With dance music blaring, Trump flags flying and homemade signs stating their positions, about 20 people paraded around the green in Brookfield Center on Dec. 13 to protest.

They protested the election results that named Joe Biden as the next president. They protested Ohio Gov. Mike DeWine’s policies addressing the COVID-19 pandemic. They protested the treatment of Donald Trump. They protested tyranny in all its forms. And they protested the media’s reporting and “censorship” of their views.

People driving by honked their horns and shouted words of encouragement, eliciting “woo hoos” from the protesters.

“There’s been more honking and thumbs up than there’s been middle fingers” said Kevin Johnson of Akron, who carried a large Trump 2020 Keeping America Great flag.

The protesters didn’t believe that Trump could earn more votes in 2020 than he did in 2016 and lose, or that Biden could win without winning Ohio and Florida. There’s only one explanation, they said: fraud.

“All news is local and local said Trump won,” said Cathy Lukasko, Trumbull County Republican Party auxiliary chair, referring to Trump’s taking Trumbull County.

“We support our president until it’s been formally decided that Biden was elected fairly,” she said. “We believe Trump is our president.”

“This was a landslide for Donald Trump,” Johnson said.

Jack Canzonetta, Warren, Ohio, called the “stealing” of the election the biggest scandal in the country’s history.

“The whole world is watching us,” he said. “They’re all watching us because they can’t believe this man lost. They cannot believe we stooped that low to a third-world country. That’s why I’m out here, because all the good he did will be erased quickly.”

Falisha Simeon

Falisha Simeon

“We are fighting against the election fraud that happened because it’s really something that’s good vs. evil, and I believe that good will prevail,” said Falisha Simeon of Brookfield, who organized the event for the conservative group Free Ohio Now.

Turning to other matters, Simeon was critical of DeWine and Pennsylvania Gov. Tom Wolf for their mask mandates and limiting of business operations, which she said is ruining the economy, and bans on large gatherings that have resulted in churches closing their doors to traditional services.

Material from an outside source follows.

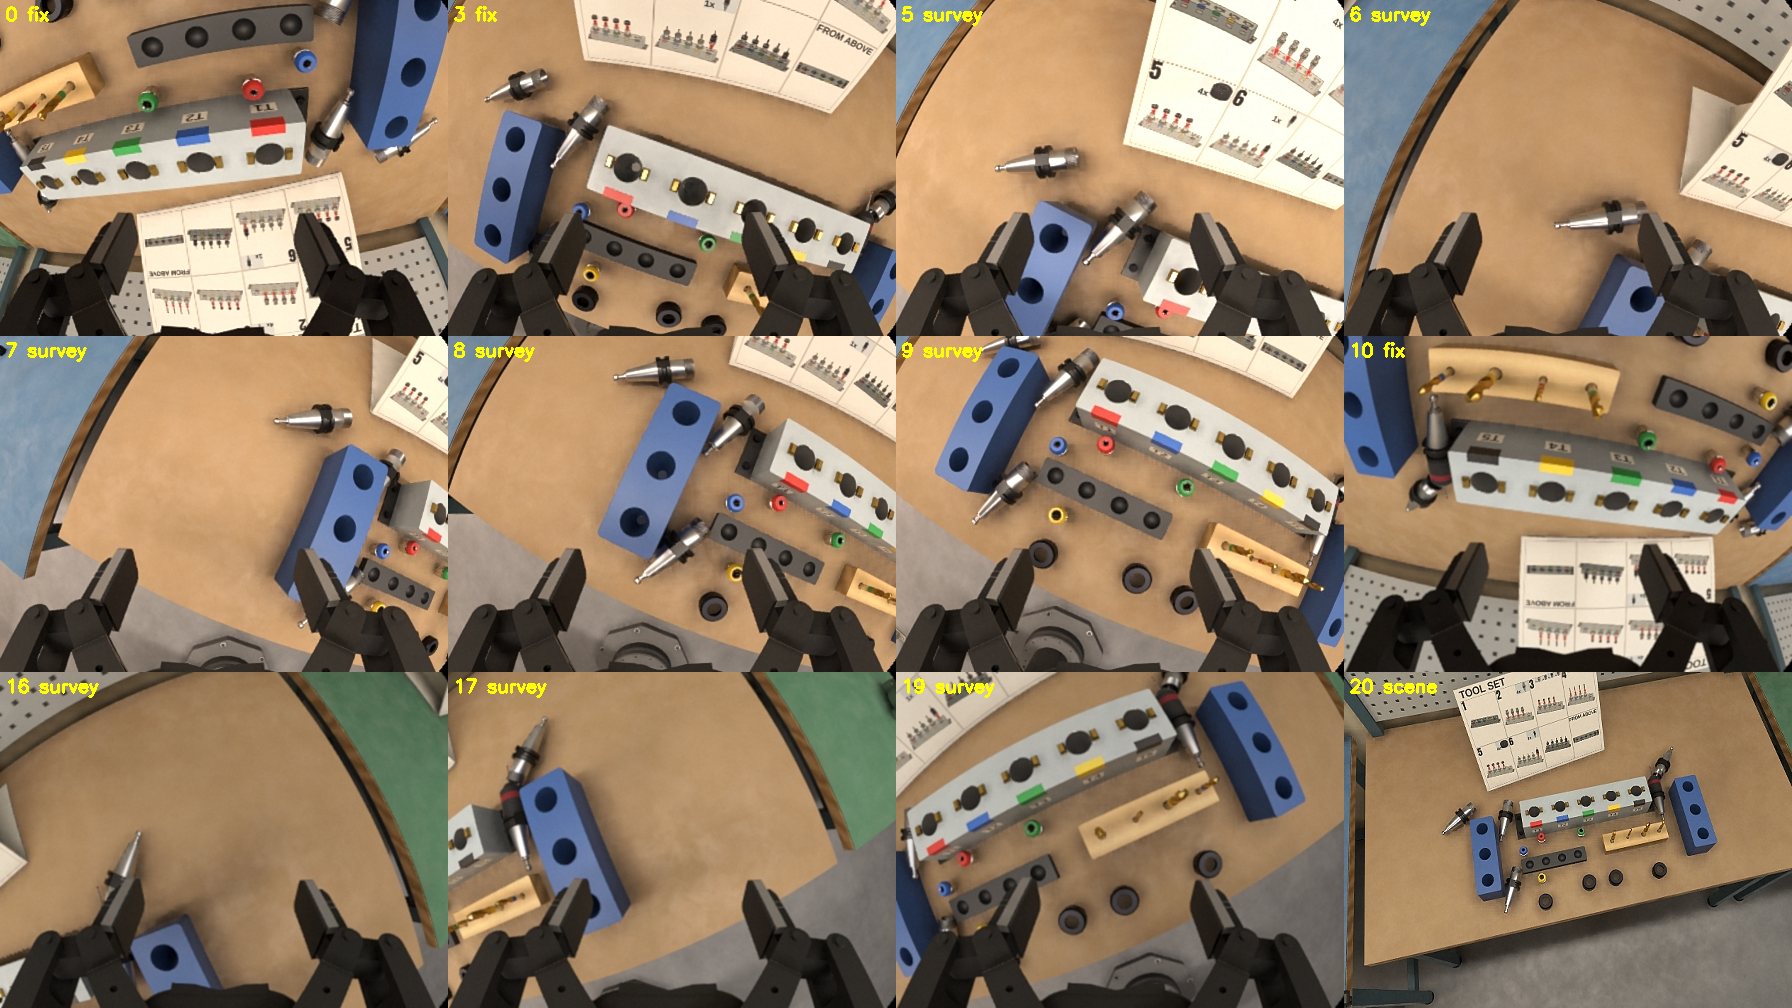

“I think, we’re all adults; we should be able to make decisions as an adult if we want to go into a place of business, if we want to be able to go to eat, if we want to have a drink at 10:30 at night; I think that we should be able to,” Simeon said.

“Part of it is religious freedom, too,” Simeon said. “If we’re not fighting for that, if we’re not standing up to be able to go to church where people are so hopeless and hurting right now, and you’re allowed to have 1,000 people in Walmart, but you can’t have 50 people in church, that’s totally stepping on our rights. If they take that away, everything else will be taken away, all our other first-amendment rights, especially.”

While Simeon believes the COVID-19 pandemic is real, just overblown by government officials, Ethan Crecraft called it “planned and manmade.”

promo“Either way, if people are dying, or not, the government don’t care, just like they do with 9/11,” said Crecraft, formerly of Brookfield, who now lives in Pierpont, Ohio.

Crecraft said he’s not going to wear a mask, he’s not going to adhere to a curfew, and he’s not going to get a vaccine. Any efforts by DeWine to convince or order people to do any of those things are acts of tyranny, he said.

“They’re gonna have to kill me before they give me the vaccine,” he said. “That’s just my right. I believe it’s my right. I believe that government shouldn’t try to tell me that I don’t have the right.”